This fear stayed with me through high school (especially hated reading Shakespeare out loud in class!). I got reading glasses when I started college, and even though it was easier to read, the fear of reading out loud was already built up. I didn't want to tear that wall down because I was unsure what it would be like.
Now, many, many years since I was in fourth grade, I work as a full time Library Technician. I never thought I would do storytimes, and I had no real desire to. I've been working with teens and kids in an after school program since the middle of February, and at the beginning of June, our Youth Servies Librarian left our branch. I was assigned Bilingual Storytime, which was pretty funny because I don't speak/read Spanish. However, I took the challenge, and I planned out a Bilingual storytime in which I could incorporate Spanish and English. Now we sing songs in Spanish, say the alphabet and numbers 1-10 in English and Spanish, read books in English (and a little Spanish), and say our colors in English and Spanish.
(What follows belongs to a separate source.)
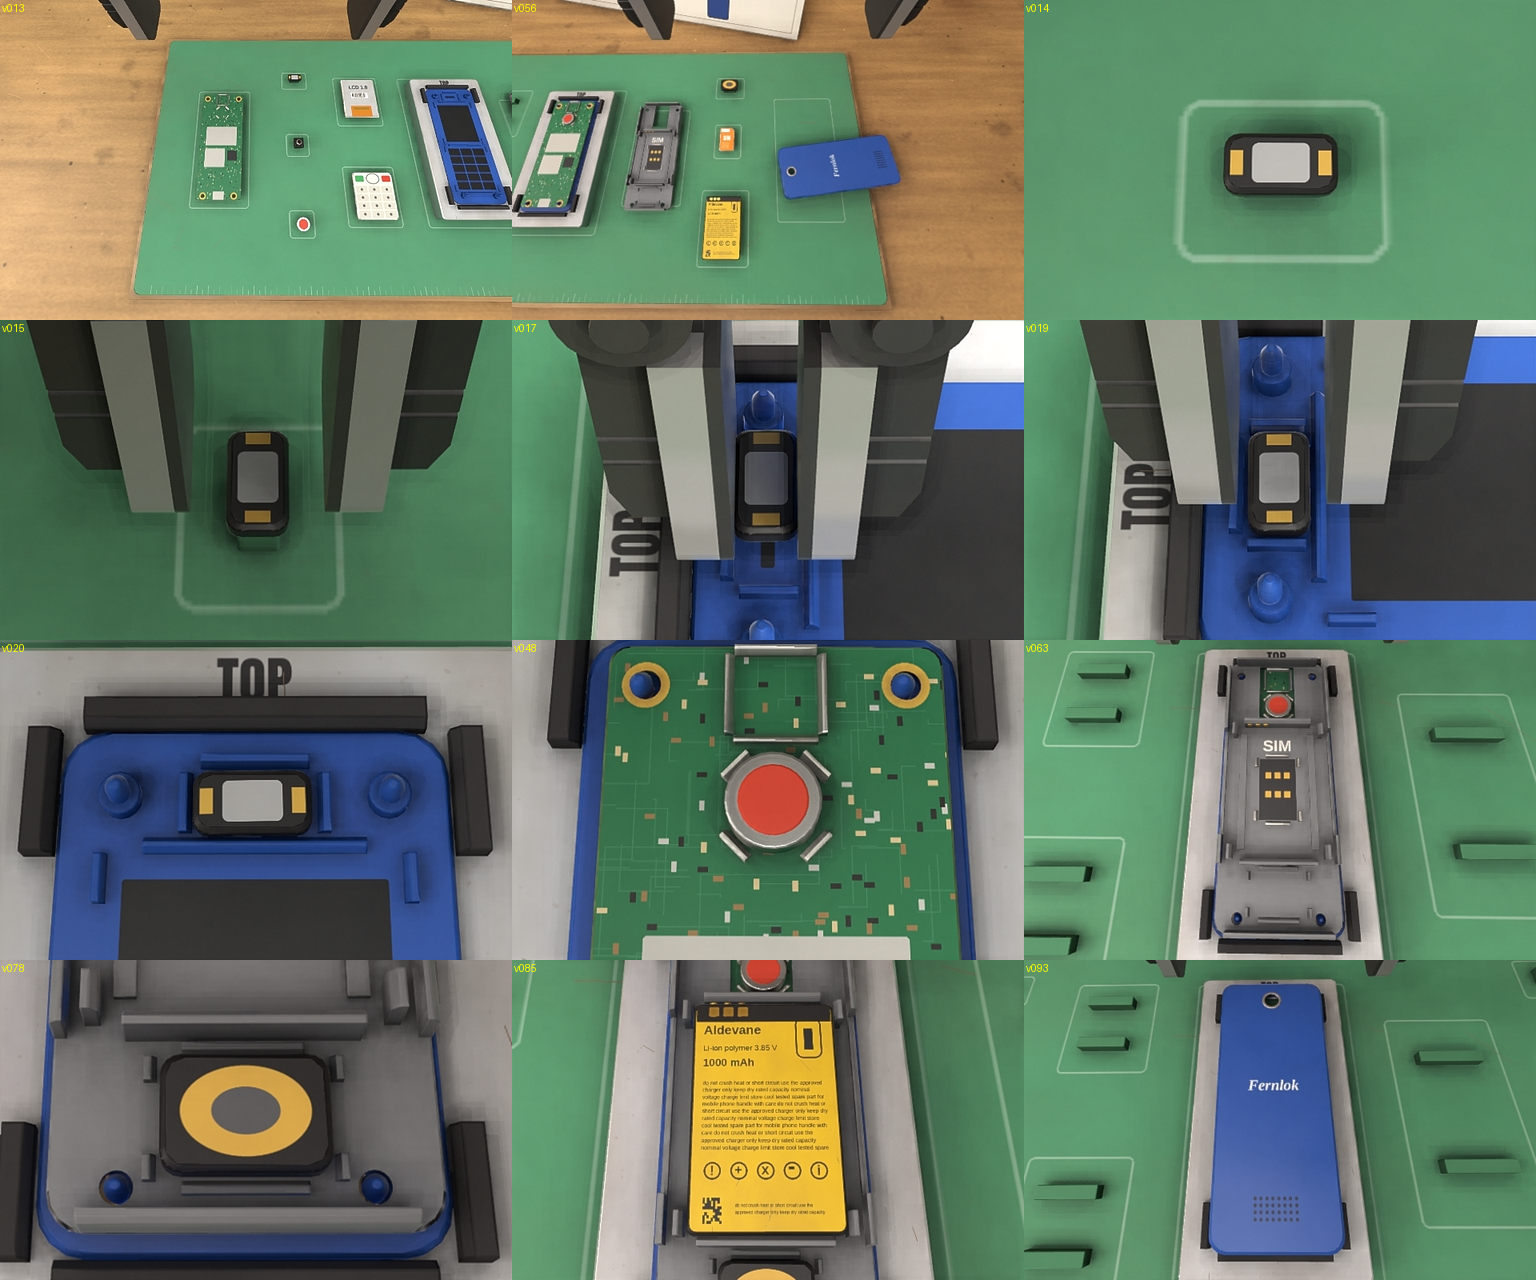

Today was my first day doing another storytime: Family Storytime. I was so nervous, even though I've been doing Bilingual for about five weeks. I couldn't believe how much I enjoy doing storytimes. I get to dance around with kids (which I'm used to doing with my three-year-old niece), and now I'm reading stories to kids as well.
Something which I spent so much of my life afraid of, I am now doing twice a week. I've learned that even if I mess something up while reading out loud, I just need to keep going and not worry/obsess about it. That's a great thing about little kids: they don't judge you for saying the wrong word or a word wrong.